Der luftintegrierte Tauchcomputer mit drahtlosen Sender

Das Finimeter ist bei den luftintegrierten Tauchcomputern mit einem drahtlosen Sender in dem Tauchcomputer integriert. Das bedeutet die „Restluftanzeige“ für die Tauchflasche ist im Tauchcomputer enthalten und somit wird die „Restluft“ mit in die Berechnung der Werte mit einbezogen. Allerdings kann es passieren, dass die drahtlose Verbindung zum Sender des Tauchcomputers gestört oder abgebrochen wird und daher ist es ratsam, stets ein zusätzliches Finimeter an der Tauchflasche zu befestigen. Denn ansonsten kann es passieren, das der Tauchgang aufgrund einer Fehlfunktion vorzeitig abgebrochen werden muss.

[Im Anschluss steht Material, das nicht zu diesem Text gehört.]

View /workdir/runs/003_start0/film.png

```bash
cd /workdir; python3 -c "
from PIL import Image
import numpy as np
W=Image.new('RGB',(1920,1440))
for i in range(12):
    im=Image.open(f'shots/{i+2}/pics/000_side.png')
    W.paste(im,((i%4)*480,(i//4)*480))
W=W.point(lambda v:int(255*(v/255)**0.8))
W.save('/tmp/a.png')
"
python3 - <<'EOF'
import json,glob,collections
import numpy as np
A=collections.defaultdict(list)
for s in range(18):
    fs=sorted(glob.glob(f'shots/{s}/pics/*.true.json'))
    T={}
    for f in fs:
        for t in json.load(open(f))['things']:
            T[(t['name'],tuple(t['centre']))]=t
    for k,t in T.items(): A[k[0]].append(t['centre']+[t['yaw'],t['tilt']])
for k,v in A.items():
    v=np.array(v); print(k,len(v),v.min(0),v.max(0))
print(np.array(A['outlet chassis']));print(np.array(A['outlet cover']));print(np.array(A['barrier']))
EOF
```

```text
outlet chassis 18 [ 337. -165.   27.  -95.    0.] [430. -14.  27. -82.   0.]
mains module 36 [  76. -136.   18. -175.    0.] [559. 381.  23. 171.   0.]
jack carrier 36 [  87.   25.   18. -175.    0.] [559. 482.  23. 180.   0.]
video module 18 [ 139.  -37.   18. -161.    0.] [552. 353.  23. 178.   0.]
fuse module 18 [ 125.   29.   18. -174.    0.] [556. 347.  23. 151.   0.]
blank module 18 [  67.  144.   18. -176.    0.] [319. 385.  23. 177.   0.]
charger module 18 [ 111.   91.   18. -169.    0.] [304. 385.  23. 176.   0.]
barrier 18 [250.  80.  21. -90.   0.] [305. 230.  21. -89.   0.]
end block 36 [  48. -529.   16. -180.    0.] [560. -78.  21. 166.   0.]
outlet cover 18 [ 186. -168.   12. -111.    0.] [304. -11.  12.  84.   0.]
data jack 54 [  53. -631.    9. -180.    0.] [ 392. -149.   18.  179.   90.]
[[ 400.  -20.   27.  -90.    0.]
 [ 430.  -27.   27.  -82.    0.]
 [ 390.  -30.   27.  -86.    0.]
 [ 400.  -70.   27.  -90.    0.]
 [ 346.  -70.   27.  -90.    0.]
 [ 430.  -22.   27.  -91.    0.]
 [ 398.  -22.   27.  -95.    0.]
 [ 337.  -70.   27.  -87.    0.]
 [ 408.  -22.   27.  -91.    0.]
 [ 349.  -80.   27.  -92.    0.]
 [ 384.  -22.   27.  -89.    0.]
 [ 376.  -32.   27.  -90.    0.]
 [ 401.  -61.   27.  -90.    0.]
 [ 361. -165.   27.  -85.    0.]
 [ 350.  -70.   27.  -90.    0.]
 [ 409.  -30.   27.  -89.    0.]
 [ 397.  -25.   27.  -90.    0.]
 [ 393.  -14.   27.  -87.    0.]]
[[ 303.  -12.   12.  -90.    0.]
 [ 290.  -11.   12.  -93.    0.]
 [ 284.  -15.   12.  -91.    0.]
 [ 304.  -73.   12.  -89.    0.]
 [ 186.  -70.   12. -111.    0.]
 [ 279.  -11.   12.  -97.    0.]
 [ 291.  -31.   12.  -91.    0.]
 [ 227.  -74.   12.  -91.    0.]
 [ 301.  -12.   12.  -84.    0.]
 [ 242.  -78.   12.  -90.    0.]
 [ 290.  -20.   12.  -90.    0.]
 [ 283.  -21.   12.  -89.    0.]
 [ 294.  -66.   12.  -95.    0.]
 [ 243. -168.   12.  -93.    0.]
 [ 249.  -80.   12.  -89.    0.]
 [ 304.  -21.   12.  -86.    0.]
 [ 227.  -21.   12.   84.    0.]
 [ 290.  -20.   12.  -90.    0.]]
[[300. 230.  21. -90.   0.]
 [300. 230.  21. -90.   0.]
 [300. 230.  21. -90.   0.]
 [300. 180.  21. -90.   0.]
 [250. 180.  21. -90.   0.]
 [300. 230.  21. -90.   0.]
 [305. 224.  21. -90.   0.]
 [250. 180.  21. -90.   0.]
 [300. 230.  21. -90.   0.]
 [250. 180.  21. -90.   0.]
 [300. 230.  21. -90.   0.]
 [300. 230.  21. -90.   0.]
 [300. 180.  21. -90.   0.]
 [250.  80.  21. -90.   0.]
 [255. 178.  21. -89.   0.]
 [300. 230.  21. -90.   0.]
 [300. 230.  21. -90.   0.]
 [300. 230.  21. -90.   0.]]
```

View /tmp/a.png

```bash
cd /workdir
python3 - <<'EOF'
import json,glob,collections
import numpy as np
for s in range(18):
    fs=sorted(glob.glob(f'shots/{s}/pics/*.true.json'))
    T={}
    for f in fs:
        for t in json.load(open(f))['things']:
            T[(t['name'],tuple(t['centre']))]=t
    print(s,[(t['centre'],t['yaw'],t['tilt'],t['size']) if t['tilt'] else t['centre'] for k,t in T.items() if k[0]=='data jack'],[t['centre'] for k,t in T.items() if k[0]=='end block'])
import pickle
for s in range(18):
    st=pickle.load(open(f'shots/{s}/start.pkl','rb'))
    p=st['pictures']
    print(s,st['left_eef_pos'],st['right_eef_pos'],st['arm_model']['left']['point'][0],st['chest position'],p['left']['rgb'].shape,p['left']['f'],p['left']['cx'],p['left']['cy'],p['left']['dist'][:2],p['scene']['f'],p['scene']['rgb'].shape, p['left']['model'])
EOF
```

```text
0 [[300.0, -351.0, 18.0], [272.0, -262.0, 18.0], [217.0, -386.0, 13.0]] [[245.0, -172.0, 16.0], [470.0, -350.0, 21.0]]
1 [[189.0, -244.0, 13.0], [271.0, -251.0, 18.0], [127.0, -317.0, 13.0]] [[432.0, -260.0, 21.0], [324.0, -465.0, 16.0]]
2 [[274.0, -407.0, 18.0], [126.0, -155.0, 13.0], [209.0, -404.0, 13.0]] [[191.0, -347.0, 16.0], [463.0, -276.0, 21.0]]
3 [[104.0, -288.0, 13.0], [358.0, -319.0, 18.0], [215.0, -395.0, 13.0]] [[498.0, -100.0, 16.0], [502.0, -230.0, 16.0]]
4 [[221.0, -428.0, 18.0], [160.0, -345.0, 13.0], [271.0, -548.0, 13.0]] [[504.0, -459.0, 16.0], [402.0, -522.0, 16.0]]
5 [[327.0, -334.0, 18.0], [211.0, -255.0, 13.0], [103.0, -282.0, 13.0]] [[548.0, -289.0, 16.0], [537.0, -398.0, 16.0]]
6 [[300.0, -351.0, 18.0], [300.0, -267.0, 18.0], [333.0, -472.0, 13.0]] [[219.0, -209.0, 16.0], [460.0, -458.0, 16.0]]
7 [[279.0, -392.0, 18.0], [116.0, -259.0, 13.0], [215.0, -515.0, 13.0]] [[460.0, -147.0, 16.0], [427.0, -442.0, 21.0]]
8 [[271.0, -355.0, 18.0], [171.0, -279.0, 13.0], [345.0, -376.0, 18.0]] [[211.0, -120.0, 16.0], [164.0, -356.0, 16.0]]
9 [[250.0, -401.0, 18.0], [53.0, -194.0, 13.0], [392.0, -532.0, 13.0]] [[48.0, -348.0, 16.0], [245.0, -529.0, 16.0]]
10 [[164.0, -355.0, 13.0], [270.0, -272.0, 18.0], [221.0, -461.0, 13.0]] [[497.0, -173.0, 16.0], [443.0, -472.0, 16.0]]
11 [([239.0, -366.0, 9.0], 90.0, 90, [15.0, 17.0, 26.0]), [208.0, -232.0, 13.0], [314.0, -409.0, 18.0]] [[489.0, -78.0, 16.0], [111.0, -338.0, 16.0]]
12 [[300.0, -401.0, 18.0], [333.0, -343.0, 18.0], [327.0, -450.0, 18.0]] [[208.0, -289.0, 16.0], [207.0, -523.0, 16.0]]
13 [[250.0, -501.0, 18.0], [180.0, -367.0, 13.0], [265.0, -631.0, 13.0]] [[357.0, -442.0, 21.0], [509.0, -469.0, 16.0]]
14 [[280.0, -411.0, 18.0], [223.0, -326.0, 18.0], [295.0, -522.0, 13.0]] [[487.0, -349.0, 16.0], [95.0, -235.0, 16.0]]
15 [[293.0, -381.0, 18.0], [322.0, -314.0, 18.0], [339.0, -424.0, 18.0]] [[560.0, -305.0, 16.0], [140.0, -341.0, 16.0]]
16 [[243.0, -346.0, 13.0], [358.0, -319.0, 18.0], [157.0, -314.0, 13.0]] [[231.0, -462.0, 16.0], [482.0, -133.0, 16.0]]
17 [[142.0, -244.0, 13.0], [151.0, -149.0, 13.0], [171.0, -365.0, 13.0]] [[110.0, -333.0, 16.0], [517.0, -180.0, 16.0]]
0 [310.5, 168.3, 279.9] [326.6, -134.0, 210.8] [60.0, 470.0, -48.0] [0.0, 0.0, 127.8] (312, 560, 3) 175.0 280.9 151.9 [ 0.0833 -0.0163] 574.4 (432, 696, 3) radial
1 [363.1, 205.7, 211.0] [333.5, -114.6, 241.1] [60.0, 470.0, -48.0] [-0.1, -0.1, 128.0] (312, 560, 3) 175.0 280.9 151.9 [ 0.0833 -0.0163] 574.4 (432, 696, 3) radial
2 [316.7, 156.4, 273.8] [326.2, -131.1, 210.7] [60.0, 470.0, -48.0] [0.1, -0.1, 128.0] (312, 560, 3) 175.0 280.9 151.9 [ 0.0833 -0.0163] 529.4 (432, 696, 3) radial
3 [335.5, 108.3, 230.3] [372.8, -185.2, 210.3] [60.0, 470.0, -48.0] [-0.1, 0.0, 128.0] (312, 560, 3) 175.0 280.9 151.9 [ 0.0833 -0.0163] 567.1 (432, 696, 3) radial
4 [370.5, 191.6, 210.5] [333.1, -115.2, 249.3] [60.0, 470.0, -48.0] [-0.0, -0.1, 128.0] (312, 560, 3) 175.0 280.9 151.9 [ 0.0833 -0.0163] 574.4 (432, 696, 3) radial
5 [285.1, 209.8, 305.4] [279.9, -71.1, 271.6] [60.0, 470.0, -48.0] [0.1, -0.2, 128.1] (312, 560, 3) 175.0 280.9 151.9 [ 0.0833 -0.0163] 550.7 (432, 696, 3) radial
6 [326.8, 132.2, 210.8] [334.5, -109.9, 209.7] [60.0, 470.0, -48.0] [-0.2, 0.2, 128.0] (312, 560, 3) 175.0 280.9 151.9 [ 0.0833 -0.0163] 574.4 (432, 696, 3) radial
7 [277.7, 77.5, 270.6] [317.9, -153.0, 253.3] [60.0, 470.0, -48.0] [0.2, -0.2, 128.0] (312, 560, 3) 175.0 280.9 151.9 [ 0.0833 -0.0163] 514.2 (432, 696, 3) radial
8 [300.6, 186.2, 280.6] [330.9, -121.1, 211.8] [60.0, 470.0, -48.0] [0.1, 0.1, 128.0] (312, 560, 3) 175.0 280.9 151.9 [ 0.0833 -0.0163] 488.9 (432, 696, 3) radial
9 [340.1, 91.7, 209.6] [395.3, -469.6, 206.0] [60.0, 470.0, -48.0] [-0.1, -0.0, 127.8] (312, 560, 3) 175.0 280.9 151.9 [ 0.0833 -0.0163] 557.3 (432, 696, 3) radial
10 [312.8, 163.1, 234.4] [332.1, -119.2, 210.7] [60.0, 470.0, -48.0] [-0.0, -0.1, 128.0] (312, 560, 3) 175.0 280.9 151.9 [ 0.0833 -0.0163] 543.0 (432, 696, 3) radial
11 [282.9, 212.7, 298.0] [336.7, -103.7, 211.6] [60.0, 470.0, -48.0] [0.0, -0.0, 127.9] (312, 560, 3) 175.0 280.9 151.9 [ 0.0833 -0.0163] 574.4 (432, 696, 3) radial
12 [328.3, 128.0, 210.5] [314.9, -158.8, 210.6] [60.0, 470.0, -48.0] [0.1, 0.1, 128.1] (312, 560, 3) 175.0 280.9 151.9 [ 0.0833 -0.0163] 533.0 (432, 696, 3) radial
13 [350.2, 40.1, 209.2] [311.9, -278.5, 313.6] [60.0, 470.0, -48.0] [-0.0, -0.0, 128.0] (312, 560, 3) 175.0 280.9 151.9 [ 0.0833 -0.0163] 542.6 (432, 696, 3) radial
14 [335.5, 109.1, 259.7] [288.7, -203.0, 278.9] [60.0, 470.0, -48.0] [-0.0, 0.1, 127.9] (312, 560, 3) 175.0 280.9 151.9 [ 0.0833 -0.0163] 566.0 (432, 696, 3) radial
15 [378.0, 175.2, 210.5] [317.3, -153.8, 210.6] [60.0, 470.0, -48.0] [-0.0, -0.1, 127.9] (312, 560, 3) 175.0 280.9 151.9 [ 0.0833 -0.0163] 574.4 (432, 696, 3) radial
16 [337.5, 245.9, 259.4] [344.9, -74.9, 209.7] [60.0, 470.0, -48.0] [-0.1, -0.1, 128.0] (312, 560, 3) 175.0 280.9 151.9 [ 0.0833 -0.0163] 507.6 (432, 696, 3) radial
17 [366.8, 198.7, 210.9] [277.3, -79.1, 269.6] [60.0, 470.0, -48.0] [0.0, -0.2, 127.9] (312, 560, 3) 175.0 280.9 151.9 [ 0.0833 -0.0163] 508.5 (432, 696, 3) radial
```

Der Tauchcomputer als Armbandmodell

Egal ob luftintegriert oder einfacher Tauchcomputer, die gängigste und beliebteste Form des Tauchcomputers ist heute das Armbandmodell, das ähnlich wie eine Armbanduhr getragen wird. Eine Alternative dazu wäre das Konsolenmodell, wie bei dem luftintegrierten Tauchcomputer mit Schlauchanschluss bereits erklärt. Hier liegt der große Vorteil darin, dass man beim Tauchgang den Tauchcomputer stets vor Augen hat, je nach Armhaltung und somit die Werte ganz bequem verfolgen kann.